La inmigración puede funcionar como amortiguador temporal, pero a medida que la fecundidad cae globalmente, el grupo de potenciales migrantes se reduce. Y las comunidades inmigrantes, con el tiempo, suelen adoptar los patrones de baja fecundidad de sus países de acogida.
¿Qué queda por hacer?
La trayectoria parece inevitable: el crecimiento poblacional se frenará o revertirá en muchas regiones. Las poblaciones envejecidas demandarán más servicios públicos. Los motores económicos diseñados para cohortes jóvenes y crecientes enfrentarán vientos en contra.

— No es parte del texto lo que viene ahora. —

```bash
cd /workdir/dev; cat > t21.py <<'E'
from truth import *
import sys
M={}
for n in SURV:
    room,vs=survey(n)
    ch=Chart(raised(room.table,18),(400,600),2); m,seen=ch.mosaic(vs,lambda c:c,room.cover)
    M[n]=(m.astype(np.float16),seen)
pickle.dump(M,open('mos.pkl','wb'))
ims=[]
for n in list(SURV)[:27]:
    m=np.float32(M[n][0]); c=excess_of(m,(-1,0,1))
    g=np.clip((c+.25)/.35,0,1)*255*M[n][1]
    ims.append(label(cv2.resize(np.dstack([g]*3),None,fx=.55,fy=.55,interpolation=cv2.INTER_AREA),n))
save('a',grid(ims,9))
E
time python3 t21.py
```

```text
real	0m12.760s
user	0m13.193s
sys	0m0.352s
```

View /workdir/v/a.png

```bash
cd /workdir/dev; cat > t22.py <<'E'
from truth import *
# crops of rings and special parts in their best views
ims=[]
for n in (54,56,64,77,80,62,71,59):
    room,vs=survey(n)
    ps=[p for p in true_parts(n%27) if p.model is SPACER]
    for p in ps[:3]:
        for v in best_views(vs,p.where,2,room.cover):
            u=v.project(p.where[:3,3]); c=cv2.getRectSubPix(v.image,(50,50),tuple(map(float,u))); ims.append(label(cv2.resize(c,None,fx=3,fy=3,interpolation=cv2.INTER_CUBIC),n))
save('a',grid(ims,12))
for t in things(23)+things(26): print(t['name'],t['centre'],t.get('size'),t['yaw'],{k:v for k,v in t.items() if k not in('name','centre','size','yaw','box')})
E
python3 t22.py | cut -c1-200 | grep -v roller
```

El mensaje no es de fatalismo, sino de planificación. Anticipar el envejecimiento demográfico. Repensar cómo se financian pensiones y salud. Recalibrar la vivienda y el urbanismo para poblaciones más pequeñas y mayores. Y aceptar que los empujones pronatalistas, por sí solos, probablemente no basten.
El verdadero desafío es construir sistemas que funcionen en una era de menor fecundidad, no seguir apostando a un crecimiento que ya no vendrá.
Conclusiones clave
La fecundidad está cayendo en culturas muy diversas, con declives demográficos que las proyecciones suelen subestimar.
El impacto económico del envejecimiento incluye mayores costos de salud y pensiones, crecimiento más lento y cambios en la dinámica política.
Las políticas para impulsar la natalidad han tenido éxito limitado; los cambios culturales pesan más que los subsidios.
Hay ventajas potenciales (menos presión habitacional, alivio ambiental), pero no están garantizadas sin planificación deliberada.
La tecnología y la inmigración ofrecen alivio parcial, no soluciones de fondo.